Still, for a week, I went around asking everyone, “Do you think I would be a good books-on-tapes reader?” Many said yes, and I reported every positive response back to my friend with an emphatic “See?”

Shouldn’t wanting to do the job be enough? Shouldn’t I be able to convince the world the conventional radio voice is all wrong, that it’s not the pitch, but the personality behind it that matters? Why can’t I embrace my belief in exceptions? Exceptions are more common than people think. Growing up, whenever I doubted the world needed another fill-in-the-blank, my parents said, “But it could always use another good fill-in-the-blank.” I’m sure I could be a books-on-tapes superstar. If I never try, I’ll never know.

The trouble is, I don’t know how to try. Even if I could work with my voice—maybe hormone therapy would help—I have no idea what path to take. I haven’t Googled it, but I’m not sure any schools cater to future books-on-tape readers. Nor do I know of any apprentice programs. No one has pitched becoming an oral reader as a reality show, yet. It’s the sort of thing you fall into, but the old Hollywood model of discovery is problematic. What drugstore should I hang out in?

Would it help to get a microphone and amp and station myself in subway tunnels and read aloud with an empty bucket in front of me?

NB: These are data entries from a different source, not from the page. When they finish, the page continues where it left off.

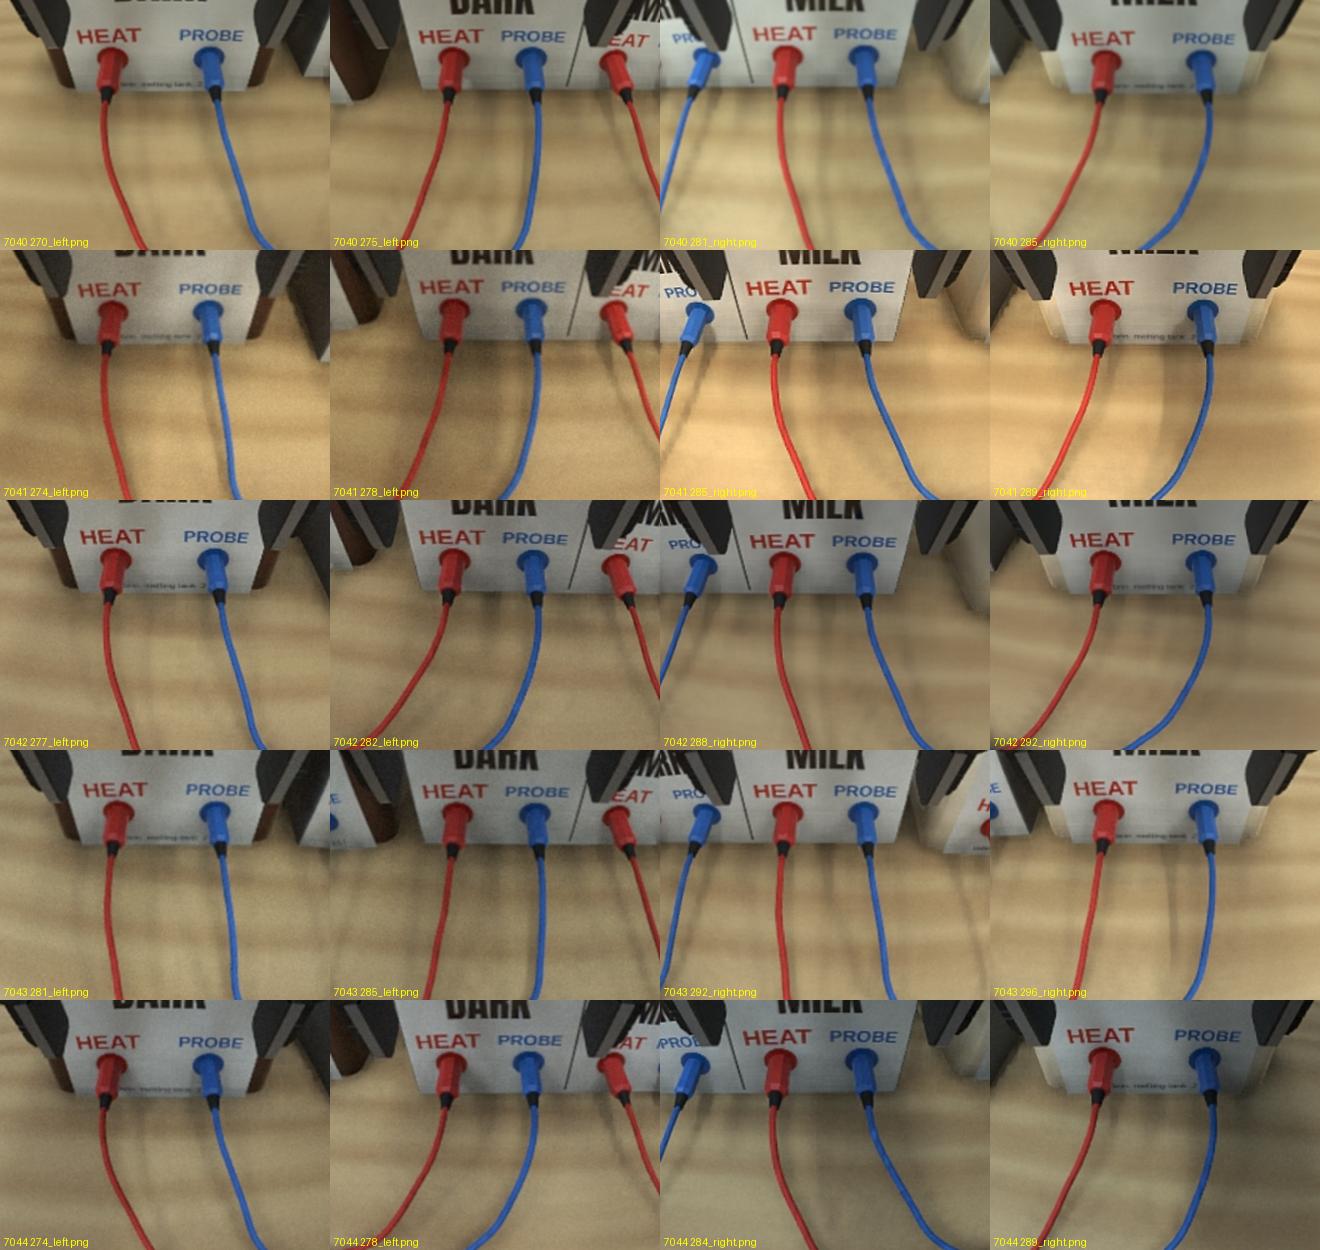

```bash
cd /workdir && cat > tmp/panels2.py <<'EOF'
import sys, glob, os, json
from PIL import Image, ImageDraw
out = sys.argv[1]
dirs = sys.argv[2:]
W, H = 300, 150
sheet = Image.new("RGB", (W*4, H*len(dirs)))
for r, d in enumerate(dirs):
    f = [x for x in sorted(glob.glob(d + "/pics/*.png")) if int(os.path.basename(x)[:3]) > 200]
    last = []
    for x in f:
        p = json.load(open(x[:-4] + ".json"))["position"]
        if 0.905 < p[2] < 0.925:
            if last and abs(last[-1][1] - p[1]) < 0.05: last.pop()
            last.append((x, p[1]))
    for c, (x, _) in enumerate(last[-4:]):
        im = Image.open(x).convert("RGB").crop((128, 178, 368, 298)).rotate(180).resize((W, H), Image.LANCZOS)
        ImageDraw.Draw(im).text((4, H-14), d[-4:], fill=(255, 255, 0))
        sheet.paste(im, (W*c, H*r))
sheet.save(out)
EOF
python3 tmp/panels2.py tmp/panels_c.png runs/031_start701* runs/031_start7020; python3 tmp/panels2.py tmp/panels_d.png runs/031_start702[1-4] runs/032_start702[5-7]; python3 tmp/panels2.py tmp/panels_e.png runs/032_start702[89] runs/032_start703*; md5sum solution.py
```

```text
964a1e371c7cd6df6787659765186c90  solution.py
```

The nearest proximity I’ve reached is writing as if I’m reading aloud. As “the author,” I am at last the only person for the job. In my fantasies, I branch out from there. Soon I’d be reading other authors’ work and then move into voiceover and replace the guy who once did every trailer of every movie.

Someone has to surmount his fame, right? Why not me?

You see how quickly I can get ahead of myself, flying off the fantasy handle and picturing myself with a mountainside home, a foundation for charitable donations, a personal trainer/chef/appointment assistant, a haircut every three weeks, and a new toothbrush every day.

In my dream life as a books-on-tapes reader, I can afford such luxuries.

Maybe we dreamers are chasing fluffy pink clouds no sane person should pursue seriously, and yet, and yet, and yet. Sid Madwed, a success speaker who touts the power of poetry to improve creativity, productivity, and everything else, says most people are afraid of losing jobs they hate so 90 to 95% of employees, “Work at jobs which are unfulfilling and which they dislike and would leave in a minute if they only knew what they really wanted to do.”

Which leads me back to a question: where can I get an amp and microphone cheap?